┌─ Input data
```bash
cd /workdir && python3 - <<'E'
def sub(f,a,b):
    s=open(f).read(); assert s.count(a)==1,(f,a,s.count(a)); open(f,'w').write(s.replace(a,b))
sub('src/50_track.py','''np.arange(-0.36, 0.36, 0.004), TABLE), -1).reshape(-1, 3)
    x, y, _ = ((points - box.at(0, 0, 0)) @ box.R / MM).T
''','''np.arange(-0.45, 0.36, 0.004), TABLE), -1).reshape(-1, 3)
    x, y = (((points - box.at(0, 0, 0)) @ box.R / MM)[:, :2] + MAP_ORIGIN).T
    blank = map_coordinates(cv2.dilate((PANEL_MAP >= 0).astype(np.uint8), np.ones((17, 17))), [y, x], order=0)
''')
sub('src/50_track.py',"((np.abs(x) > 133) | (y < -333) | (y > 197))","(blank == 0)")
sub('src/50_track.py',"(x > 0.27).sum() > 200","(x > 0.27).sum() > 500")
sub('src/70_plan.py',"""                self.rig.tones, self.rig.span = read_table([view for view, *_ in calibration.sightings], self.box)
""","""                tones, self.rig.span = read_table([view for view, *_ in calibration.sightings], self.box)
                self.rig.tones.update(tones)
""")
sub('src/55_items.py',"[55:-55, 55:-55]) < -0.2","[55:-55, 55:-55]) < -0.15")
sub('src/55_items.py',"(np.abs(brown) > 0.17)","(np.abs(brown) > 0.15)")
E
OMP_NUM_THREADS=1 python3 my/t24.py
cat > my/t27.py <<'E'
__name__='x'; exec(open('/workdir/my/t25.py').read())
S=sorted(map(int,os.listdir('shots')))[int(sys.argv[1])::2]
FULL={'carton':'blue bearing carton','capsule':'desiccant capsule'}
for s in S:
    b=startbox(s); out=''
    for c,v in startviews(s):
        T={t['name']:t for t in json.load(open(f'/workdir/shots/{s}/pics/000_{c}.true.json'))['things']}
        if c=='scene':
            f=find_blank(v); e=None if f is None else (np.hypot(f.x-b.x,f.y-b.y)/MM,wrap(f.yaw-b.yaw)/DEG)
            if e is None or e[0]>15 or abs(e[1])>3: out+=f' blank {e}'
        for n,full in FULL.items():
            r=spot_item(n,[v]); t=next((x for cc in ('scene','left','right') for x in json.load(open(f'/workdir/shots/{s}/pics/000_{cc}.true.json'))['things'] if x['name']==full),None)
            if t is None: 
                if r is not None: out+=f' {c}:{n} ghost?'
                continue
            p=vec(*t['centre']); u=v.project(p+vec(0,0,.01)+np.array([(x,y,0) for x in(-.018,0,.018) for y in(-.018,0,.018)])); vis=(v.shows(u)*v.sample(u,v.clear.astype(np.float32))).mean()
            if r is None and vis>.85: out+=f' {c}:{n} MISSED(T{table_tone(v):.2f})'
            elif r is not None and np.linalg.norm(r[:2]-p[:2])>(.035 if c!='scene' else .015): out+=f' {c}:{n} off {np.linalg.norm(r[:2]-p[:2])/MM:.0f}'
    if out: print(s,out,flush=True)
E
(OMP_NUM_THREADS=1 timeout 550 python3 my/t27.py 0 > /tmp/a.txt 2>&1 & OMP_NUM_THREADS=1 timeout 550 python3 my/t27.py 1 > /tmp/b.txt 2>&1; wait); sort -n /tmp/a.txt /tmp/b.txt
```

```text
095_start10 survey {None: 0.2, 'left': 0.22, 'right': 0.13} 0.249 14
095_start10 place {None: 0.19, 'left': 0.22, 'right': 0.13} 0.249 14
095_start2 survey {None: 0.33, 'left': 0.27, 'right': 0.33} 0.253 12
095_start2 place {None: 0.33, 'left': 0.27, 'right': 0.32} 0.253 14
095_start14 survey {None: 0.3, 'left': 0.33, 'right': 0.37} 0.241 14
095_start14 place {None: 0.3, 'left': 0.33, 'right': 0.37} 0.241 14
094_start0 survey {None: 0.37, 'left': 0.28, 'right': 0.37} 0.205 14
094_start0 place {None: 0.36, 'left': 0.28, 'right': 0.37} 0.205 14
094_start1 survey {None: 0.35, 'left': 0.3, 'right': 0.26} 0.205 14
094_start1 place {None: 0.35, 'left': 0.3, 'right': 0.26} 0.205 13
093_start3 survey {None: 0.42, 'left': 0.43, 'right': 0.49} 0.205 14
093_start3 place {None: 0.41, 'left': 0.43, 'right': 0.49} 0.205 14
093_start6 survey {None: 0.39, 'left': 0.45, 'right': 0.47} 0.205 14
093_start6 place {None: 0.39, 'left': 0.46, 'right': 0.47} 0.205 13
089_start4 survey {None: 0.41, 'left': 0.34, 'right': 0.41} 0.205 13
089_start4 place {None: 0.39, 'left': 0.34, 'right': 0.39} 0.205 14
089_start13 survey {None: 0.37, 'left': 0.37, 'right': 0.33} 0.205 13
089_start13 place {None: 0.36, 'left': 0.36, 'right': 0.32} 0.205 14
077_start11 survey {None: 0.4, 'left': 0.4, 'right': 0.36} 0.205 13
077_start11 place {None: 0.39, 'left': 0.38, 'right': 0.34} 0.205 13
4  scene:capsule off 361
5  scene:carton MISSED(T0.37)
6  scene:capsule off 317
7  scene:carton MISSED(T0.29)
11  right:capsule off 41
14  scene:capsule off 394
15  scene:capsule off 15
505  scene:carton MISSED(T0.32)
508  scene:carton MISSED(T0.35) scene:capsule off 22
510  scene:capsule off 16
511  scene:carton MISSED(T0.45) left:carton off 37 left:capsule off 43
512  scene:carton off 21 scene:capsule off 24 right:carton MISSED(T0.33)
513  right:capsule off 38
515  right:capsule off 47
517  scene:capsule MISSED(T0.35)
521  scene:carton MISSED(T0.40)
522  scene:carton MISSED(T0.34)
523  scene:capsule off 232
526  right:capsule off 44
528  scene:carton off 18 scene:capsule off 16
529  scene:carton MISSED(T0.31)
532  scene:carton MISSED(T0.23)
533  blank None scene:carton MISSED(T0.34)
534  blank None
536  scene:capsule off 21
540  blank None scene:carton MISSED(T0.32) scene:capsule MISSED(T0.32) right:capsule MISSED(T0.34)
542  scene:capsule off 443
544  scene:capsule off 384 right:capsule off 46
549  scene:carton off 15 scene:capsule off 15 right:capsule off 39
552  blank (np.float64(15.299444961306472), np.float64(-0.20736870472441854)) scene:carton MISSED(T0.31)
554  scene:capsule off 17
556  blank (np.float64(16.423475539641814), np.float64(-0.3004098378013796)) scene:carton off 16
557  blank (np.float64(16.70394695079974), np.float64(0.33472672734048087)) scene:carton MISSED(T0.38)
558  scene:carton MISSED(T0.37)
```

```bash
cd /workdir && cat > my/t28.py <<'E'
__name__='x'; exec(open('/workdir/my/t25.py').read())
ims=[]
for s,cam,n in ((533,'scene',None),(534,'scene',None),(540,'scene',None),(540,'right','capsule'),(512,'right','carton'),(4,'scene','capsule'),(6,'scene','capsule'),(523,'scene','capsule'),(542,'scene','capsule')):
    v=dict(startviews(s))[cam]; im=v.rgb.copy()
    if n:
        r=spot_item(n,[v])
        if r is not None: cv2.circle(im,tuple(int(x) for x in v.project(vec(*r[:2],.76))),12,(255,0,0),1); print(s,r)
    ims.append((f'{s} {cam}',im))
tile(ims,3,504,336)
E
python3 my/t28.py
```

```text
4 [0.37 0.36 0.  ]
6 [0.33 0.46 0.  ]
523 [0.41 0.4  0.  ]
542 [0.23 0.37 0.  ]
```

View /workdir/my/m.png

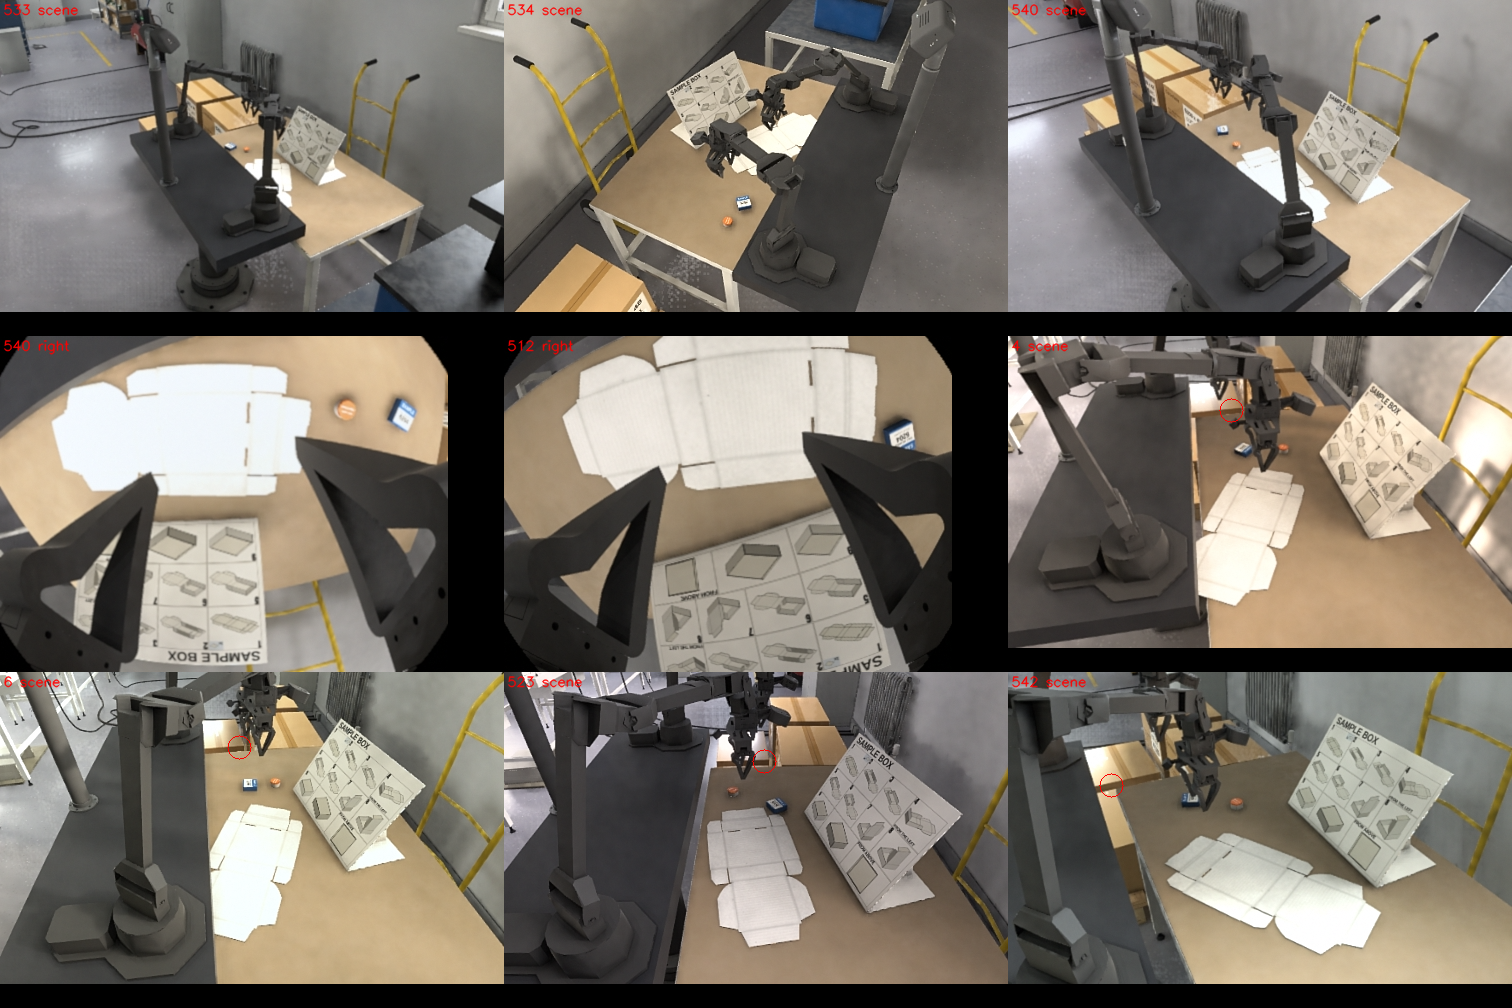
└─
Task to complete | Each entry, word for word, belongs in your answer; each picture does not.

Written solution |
```bash
cd /workdir && python3 - <<'E'
def sub(f,a,b):
    s=open(f).read(); assert s.count(a)==1,(f,a,s.count(a)); open(f,'w').write(s.replace(a,b))
sub('src/50_track.py','''np.arange(-0.36, 0.36, 0.004), TABLE), -1).reshape(-1, 3)
    x, y, _ = ((points - box.at(0, 0, 0)) @ box.R / MM).T
''','''np.arange(-0.45, 0.36, 0.004), TABLE), -1).reshape(-1, 3)
    x, y = (((points - box.at(0, 0, 0)) @ box.R / MM)[:, :2] + MAP_ORIGIN).T
    blank = map_coordinates(cv2.dilate((PANEL_MAP >= 0).astype(np.uint8), np.ones((17, 17))), [y, x], order=0)
''')
sub('src/50_track.py',"((np.abs(x) > 133) | (y < -333) | (y > 197))","(blank == 0)")
sub('src/50_track.py',"(x > 0.27).sum() > 200","(x > 0.27).sum() > 500")
sub('src/70_plan.py',"""                self.rig.tones, self.rig.span = read_table([view for view, *_ in calibration.sightings], self.box)
""","""                tones, self.rig.span = read_table([view for view, *_ in calibration.sightings], self.box)
                self.rig.tones.update(tones)
""")
sub('src/55_items.py',"[55:-55, 55:-55]) < -0.2","[55:-55, 55:-55]) < -0.15")
sub('src/55_items.py',"(np.abs(brown) > 0.17)","(np.abs(brown) > 0.15)")
E
OMP_NUM_THREADS=1 python3 my/t24.py
cat > my/t27.py <<'E'
__name__='x'; exec(open('/workdir/my/t25.py').read())
S=sorted(map(int,os.listdir('shots')))[int(sys.argv[1])::2]
FULL={'carton':'blue bearing carton','capsule':'desiccant capsule'}
for s in S:
    b=startbox(s); out=''
    for c,v in startviews(s):
        T={t['name']:t for t in json.load(open(f'/workdir/shots/{s}/pics/000_{c}.true.json'))['things']}
        if c=='scene':
            f=find_blank(v); e=None if f is None else (np.hypot(f.x-b.x,f.y-b.y)/MM,wrap(f.yaw-b.yaw)/DEG)
            if e is None or e[0]>15 or abs(e[1])>3: out+=f' blank {e}'
        for n,full in FULL.items():
            r=spot_item(n,[v]); t=next((x for cc in ('scene','left','right') for x in json.load(open(f'/workdir/shots/{s}/pics/000_{cc}.true.json'))['things'] if x['name']==full),None)
            if t is None: 
                if r is not None: out+=f' {c}:{n} ghost?'
                continue
            p=vec(*t['centre']); u=v.project(p+vec(0,0,.01)+np.array([(x,y,0) for x in(-.018,0,.018) for y in(-.018,0,.018)])); vis=(v.shows(u)*v.sample(u,v.clear.astype(np.float32))).mean()
            if r is None and vis>.85: out+=f' {c}:{n} MISSED(T{table_tone(v):.2f})'
            elif r is not None and np.linalg.norm(r[:2]-p[:2])>(.035 if c!='scene' else .015): out+=f' {c}:{n} off {np.linalg.norm(r[:2]-p[:2])/MM:.0f}'
    if out: print(s,out,flush=True)
E
(OMP_NUM_THREADS=1 timeout 550 python3 my/t27.py 0 > /tmp/a.txt 2>&1 & OMP_NUM_THREADS=1 timeout 550 python3 my/t27.py 1 > /tmp/b.txt 2>&1; wait); sort -n /tmp/a.txt /tmp/b.txt
```

```text
095_start10 survey {None: 0.2, 'left': 0.22, 'right': 0.13} 0.249 14
095_start10 place {None: 0.19, 'left': 0.22, 'right': 0.13} 0.249 14
095_start2 survey {None: 0.33, 'left': 0.27, 'right': 0.33} 0.253 12
095_start2 place {None: 0.33, 'left': 0.27, 'right': 0.32} 0.253 14
095_start14 survey {None: 0.3, 'left': 0.33, 'right': 0.37} 0.241 14
095_start14 place {None: 0.3, 'left': 0.33, 'right': 0.37} 0.241 14
094_start0 survey {None: 0.37, 'left': 0.28, 'right': 0.37} 0.205 14
094_start0 place {None: 0.36, 'left': 0.28, 'right': 0.37} 0.205 14
094_start1 survey {None: 0.35, 'left': 0.3, 'right': 0.26} 0.205 14
094_start1 place {None: 0.35, 'left': 0.3, 'right': 0.26} 0.205 13
093_start3 survey {None: 0.42, 'left': 0.43, 'right': 0.49} 0.205 14
093_start3 place {None: 0.41, 'left': 0.43, 'right': 0.49} 0.205 14
093_start6 survey {None: 0.39, 'left': 0.45, 'right': 0.47} 0.205 14
093_start6 place {None: 0.39, 'left': 0.46, 'right': 0.47} 0.205 13
089_start4 survey {None: 0.41, 'left': 0.34, 'right': 0.41} 0.205 13
089_start4 place {None: 0.39, 'left': 0.34, 'right': 0.39} 0.205 14
089_start13 survey {None: 0.37, 'left': 0.37, 'right': 0.33} 0.205 13
089_start13 place {None: 0.36, 'left': 0.36, 'right': 0.32} 0.205 14
077_start11 survey {None: 0.4, 'left': 0.4, 'right': 0.36} 0.205 13
077_start11 place {None: 0.39, 'left': 0.38, 'right': 0.34} 0.205 13
4  scene:capsule off 361
5  scene:carton MISSED(T0.37)
6  scene:capsule off 317
7  scene:carton MISSED(T0.29)
11  right:capsule off 41
14  scene:capsule off 394
15  scene:capsule off 15
505  scene:carton MISSED(T0.32)
508  scene:carton MISSED(T0.35) scene:capsule off 22
510  scene:capsule off 16
511  scene:carton MISSED(T0.45) left:carton off 37 left:capsule off 43
512  scene:carton off 21 scene:capsule off 24 right:carton MISSED(T0.33)
513  right:capsule off 38
515  right:capsule off 47
517  scene:capsule MISSED(T0.35)
521  scene:carton MISSED(T0.40)
522  scene:carton MISSED(T0.34)
523  scene:capsule off 232
526  right:capsule off 44
528  scene:carton off 18 scene:capsule off 16
529  scene:carton MISSED(T0.31)
532  scene:carton MISSED(T0.23)
533  blank None scene:carton MISSED(T0.34)
534  blank None
536  scene:capsule off 21
540  blank None scene:carton MISSED(T0.32) scene:capsule MISSED(T0.32) right:capsule MISSED(T0.34)
542  scene:capsule off 443
544  scene:capsule off 384 right:capsule off 46
549  scene:carton off 15 scene:capsule off 15 right:capsule off 39
552  blank (np.float64(15.299444961306472), np.float64(-0.20736870472441854)) scene:carton MISSED(T0.31)
554  scene:capsule off 17
556  blank (np.float64(16.423475539641814), np.float64(-0.3004098378013796)) scene:carton off 16
557  blank (np.float64(16.70394695079974), np.float64(0.33472672734048087)) scene:carton MISSED(T0.38)
558  scene:carton MISSED(T0.37)
```

```bash
cd /workdir && cat > my/t28.py <<'E'
__name__='x'; exec(open('/workdir/my/t25.py').read())
ims=[]
for s,cam,n in ((533,'scene',None),(534,'scene',None),(540,'scene',None),(540,'right','capsule'),(512,'right','carton'),(4,'scene','capsule'),(6,'scene','capsule'),(523,'scene','capsule'),(542,'scene','capsule')):
    v=dict(startviews(s))[cam]; im=v.rgb.copy()
    if n:
        r=spot_item(n,[v])
        if r is not None: cv2.circle(im,tuple(int(x) for x in v.project(vec(*r[:2],.76))),12,(255,0,0),1); print(s,r)
    ims.append((f'{s} {cam}',im))
tile(ims,3,504,336)
E
python3 my/t28.py
```

```text
4 [0.37 0.36 0.  ]
6 [0.33 0.46 0.  ]
523 [0.41 0.4  0.  ]
542 [0.23 0.37 0.  ]
```

View /workdir/my/m.png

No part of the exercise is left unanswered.